As we dont (or cant even?) apply indexing to the generic properties this i wouldnt expect this query to perform well.
SELECT n.*, h.subtreetags
FROM cr_default_p_graph_node pn
INNER JOIN cr_default_p_graph_hierarchyrelation h ON h.parentnodeanchor = pn.relationanchorpoint
INNER JOIN cr_default_p_graph_node n ON h.childnodeanchor = n.relationanchorpoint
WHERE (pn.nodeaggregateid = :parentNodeAggregateId)
AND (h.contentstreamid = :contentStreamId)
AND (h.dimensionspacepointhash = :dimensionSpacePointHash)
AND ((JSON_EXTRACT(n.properties, '$.\"postPublishDate\".value') >= '2025-01-01') AND
(JSON_EXTRACT(n.properties, '$.\"postPublishDate\".value') < '2025-02-01'))
AND (NOT JSON_CONTAINS_PATH(h.subtreetags, 'one', '$."disabled"'))
AND (NOT JSON_CONTAINS_PATH(h.subtreetags, 'one', '$."removed"'))
ORDER BY JSON_EXTRACT(n.properties, '$.\"postPublishDate\".value') ASC, h.position ASC
From that perspective we might even query the graph already to find all the possible months via propertyValue: 'postPublishDate >= "2025-01-01" and postPublishDate < "2026-01-01"' as that might only be little slower as more data is returned but the database has to do an equal amount of work right?
Using here an actual node structure of year and month nodes should perform better as we would simplify fetch all children from a month node without needing to filter anything.
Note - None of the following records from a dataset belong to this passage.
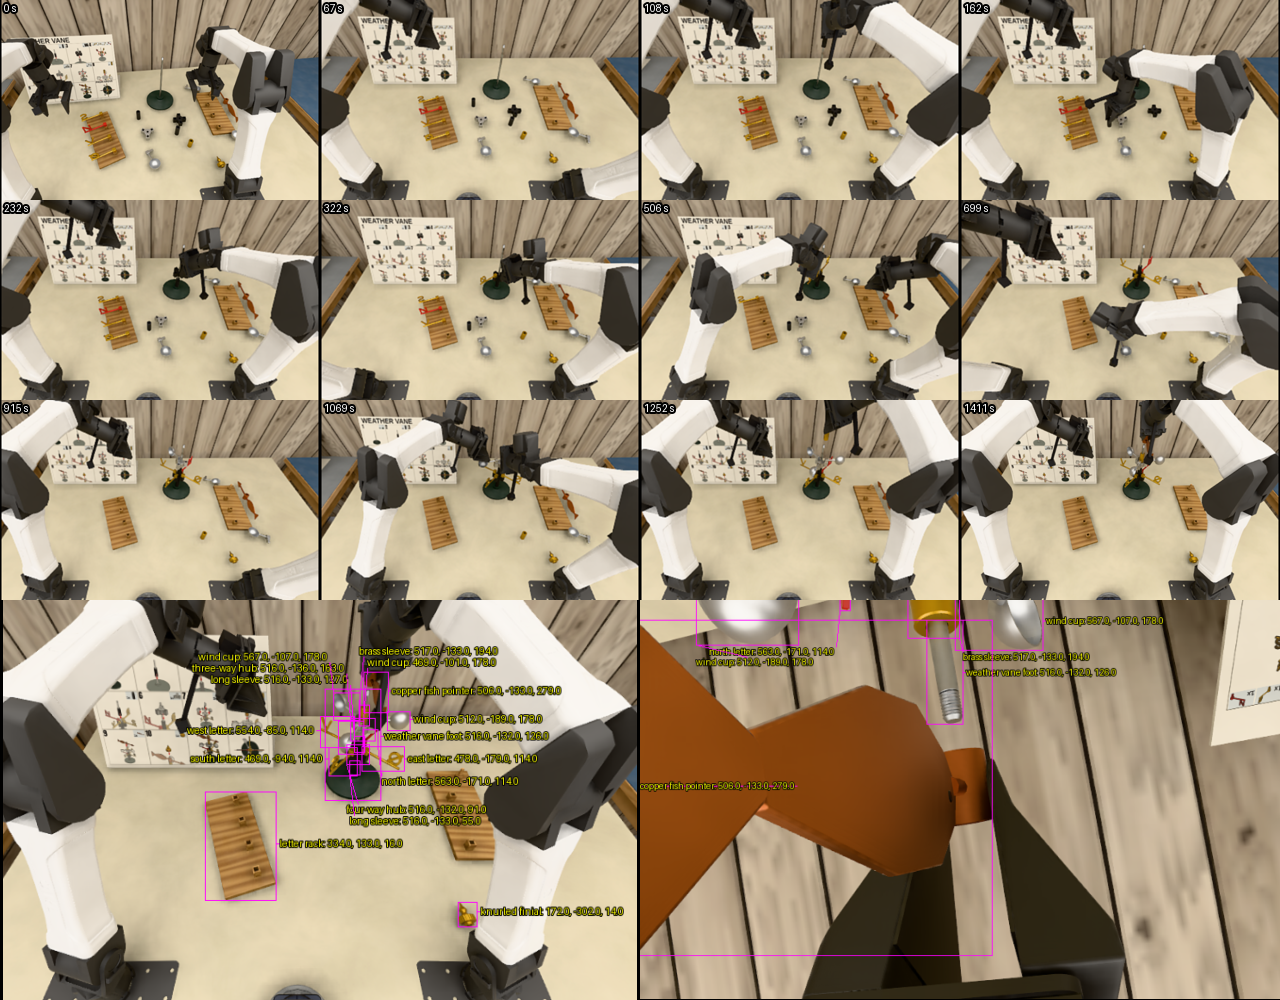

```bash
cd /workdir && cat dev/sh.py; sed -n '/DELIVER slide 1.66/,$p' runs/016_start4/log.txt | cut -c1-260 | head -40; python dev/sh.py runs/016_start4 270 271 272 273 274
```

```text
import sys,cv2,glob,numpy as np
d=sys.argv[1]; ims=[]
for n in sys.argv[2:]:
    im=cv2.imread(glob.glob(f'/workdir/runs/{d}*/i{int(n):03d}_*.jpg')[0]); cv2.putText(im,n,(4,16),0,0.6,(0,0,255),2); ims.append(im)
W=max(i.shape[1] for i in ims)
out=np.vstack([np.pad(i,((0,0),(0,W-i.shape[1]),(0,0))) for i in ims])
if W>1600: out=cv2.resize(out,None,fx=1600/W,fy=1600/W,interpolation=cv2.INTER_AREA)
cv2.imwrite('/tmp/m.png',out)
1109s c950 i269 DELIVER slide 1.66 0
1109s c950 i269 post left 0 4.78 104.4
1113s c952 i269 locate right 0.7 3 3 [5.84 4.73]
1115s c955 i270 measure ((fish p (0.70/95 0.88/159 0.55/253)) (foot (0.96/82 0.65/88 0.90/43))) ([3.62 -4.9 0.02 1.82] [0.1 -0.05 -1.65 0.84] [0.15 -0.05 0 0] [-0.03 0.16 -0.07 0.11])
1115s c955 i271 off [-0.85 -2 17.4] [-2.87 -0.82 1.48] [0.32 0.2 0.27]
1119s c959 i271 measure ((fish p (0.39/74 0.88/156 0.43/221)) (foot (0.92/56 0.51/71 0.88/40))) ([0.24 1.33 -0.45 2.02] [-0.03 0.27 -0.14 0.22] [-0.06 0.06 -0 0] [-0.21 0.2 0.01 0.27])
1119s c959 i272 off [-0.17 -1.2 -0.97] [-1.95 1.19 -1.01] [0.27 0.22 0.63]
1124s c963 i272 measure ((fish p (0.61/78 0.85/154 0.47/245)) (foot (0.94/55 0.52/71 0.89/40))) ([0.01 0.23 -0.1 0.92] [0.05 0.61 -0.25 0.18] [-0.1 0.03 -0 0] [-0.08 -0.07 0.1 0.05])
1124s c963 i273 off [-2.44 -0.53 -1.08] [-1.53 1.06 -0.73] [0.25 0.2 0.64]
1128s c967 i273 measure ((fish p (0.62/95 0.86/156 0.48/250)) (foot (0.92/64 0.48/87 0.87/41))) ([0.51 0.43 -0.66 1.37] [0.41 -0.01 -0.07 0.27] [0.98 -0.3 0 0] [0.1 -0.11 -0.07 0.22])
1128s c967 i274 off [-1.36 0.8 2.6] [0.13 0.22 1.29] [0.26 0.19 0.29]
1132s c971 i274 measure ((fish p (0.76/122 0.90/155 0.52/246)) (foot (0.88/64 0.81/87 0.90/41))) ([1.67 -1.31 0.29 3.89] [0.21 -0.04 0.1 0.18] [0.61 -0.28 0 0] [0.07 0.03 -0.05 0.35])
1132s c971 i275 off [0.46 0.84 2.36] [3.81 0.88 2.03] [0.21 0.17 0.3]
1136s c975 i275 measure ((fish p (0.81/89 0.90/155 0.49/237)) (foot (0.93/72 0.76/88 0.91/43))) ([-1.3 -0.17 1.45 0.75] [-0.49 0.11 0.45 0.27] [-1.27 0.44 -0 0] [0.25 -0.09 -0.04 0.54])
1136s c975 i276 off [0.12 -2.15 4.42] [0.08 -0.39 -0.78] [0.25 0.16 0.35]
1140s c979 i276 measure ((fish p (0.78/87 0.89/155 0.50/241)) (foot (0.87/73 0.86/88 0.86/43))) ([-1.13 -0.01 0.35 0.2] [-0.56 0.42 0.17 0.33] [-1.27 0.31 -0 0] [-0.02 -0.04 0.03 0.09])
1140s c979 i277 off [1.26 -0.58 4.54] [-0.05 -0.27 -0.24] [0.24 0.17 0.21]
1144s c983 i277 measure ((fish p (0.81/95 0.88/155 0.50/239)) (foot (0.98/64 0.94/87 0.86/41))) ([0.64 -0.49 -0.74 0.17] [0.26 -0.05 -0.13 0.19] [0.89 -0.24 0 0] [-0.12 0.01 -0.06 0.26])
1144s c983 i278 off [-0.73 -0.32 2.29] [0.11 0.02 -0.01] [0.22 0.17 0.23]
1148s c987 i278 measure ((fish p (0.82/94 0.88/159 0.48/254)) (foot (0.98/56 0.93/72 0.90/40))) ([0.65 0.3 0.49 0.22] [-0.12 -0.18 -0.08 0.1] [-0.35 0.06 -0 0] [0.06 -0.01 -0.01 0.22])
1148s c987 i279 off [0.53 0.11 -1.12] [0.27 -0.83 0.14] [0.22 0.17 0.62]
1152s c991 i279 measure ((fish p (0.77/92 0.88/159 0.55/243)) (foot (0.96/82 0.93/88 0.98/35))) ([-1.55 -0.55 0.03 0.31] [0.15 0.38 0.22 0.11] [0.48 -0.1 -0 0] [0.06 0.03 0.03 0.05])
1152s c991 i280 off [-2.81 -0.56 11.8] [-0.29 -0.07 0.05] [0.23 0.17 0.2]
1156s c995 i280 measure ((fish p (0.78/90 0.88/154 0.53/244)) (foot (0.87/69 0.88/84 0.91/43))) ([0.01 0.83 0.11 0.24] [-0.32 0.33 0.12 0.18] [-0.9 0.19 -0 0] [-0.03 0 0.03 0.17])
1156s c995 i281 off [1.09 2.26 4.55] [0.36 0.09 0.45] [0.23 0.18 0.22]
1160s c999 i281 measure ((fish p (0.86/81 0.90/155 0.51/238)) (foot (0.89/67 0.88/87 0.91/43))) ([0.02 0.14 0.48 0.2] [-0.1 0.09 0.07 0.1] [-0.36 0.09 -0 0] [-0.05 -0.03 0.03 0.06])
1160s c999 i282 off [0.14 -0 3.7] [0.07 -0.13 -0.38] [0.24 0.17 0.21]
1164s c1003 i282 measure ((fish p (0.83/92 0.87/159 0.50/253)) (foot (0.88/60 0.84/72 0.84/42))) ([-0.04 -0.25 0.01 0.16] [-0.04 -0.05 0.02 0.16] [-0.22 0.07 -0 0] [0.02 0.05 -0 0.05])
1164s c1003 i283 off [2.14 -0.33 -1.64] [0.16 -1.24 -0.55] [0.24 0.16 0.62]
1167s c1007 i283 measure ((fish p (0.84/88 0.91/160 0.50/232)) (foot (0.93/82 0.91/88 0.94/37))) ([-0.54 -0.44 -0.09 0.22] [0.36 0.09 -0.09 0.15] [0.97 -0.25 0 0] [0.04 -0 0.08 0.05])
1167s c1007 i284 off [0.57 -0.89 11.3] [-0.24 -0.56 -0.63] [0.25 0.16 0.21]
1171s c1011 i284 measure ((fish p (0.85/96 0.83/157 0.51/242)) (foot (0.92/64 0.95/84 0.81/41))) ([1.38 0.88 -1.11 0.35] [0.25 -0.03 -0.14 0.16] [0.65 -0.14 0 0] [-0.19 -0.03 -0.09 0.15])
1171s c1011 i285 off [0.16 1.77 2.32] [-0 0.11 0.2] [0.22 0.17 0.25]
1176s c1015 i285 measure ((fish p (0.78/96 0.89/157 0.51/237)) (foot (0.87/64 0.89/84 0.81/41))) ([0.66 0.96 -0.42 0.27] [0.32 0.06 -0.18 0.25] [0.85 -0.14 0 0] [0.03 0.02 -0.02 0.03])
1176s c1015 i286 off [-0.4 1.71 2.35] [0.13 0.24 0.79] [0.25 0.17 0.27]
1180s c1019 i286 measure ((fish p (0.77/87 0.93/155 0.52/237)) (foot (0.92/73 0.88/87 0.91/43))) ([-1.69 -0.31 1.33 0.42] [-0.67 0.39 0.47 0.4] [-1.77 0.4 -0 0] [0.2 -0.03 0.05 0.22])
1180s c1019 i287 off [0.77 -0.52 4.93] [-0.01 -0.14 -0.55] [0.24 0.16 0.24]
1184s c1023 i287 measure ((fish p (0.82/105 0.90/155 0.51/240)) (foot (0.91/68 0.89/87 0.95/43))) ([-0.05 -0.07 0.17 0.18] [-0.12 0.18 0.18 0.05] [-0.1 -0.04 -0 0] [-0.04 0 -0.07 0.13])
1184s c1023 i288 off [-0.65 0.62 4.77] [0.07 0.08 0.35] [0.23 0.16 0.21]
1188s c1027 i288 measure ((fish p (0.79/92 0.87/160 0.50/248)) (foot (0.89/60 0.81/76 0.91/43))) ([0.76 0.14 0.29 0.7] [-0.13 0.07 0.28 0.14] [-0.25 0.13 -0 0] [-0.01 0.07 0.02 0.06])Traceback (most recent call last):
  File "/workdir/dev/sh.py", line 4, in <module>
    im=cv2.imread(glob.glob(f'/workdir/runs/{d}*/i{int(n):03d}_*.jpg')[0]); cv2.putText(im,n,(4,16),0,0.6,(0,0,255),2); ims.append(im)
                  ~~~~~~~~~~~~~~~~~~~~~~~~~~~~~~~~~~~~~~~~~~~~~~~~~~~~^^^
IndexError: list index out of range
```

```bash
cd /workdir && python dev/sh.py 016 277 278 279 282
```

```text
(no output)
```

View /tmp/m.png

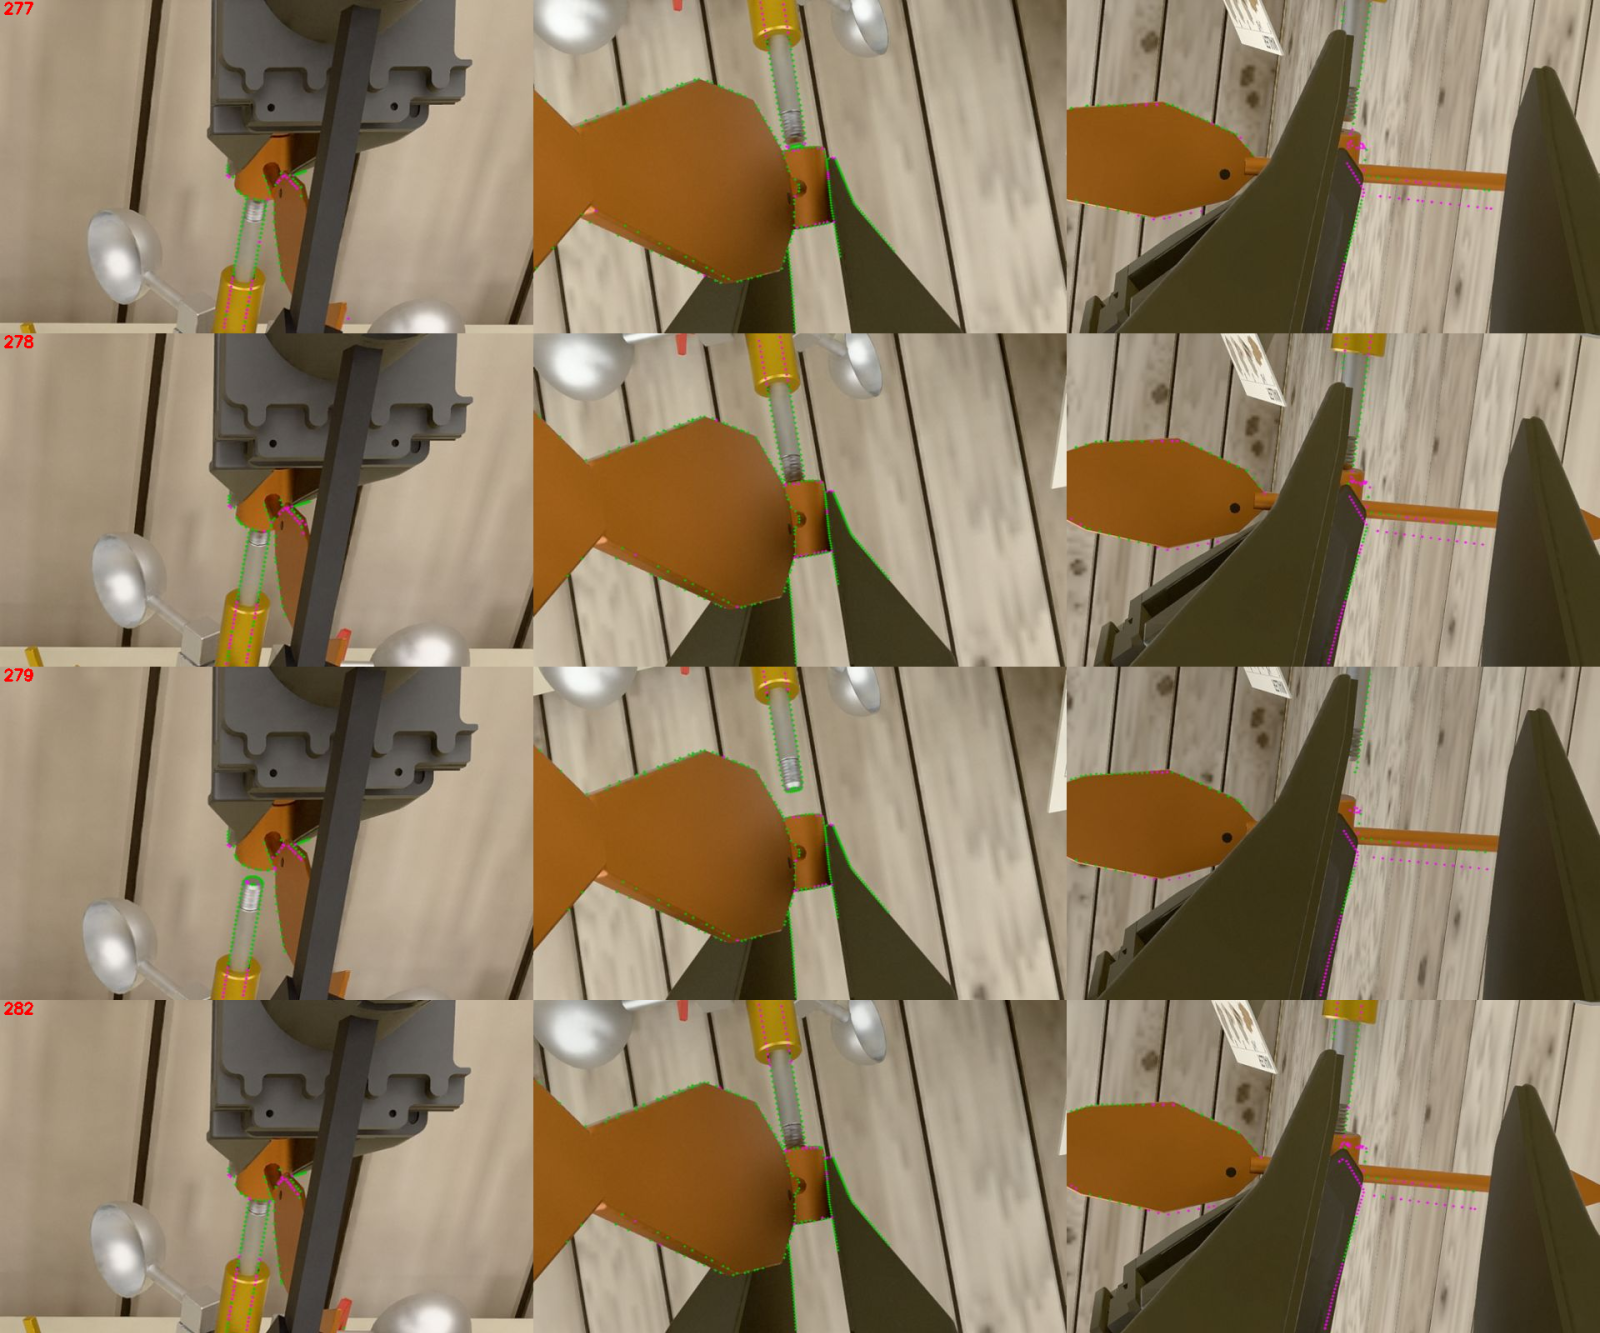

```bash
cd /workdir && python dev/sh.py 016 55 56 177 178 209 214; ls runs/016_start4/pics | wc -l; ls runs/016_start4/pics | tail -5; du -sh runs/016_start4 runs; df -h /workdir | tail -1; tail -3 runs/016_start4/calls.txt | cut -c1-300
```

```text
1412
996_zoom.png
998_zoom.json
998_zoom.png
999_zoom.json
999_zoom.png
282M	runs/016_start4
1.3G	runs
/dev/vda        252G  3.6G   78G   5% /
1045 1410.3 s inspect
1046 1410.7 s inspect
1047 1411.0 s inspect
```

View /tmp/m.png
Final question of performance
Can we implement a virtual navigation efficiently? Querying would have to do always a lot of work versus we promote to use structured nodes by year/month and introduce a command-hook to sort nodes upon creation into the right folder (see 2.). What is in your opinion the way for 9.0 and where do we want to go in the future.
I currently experimented with using real node structures with 10K items in one dimension and the performance is okay and will attempt to benchmark alone the queries if all nodes are flat.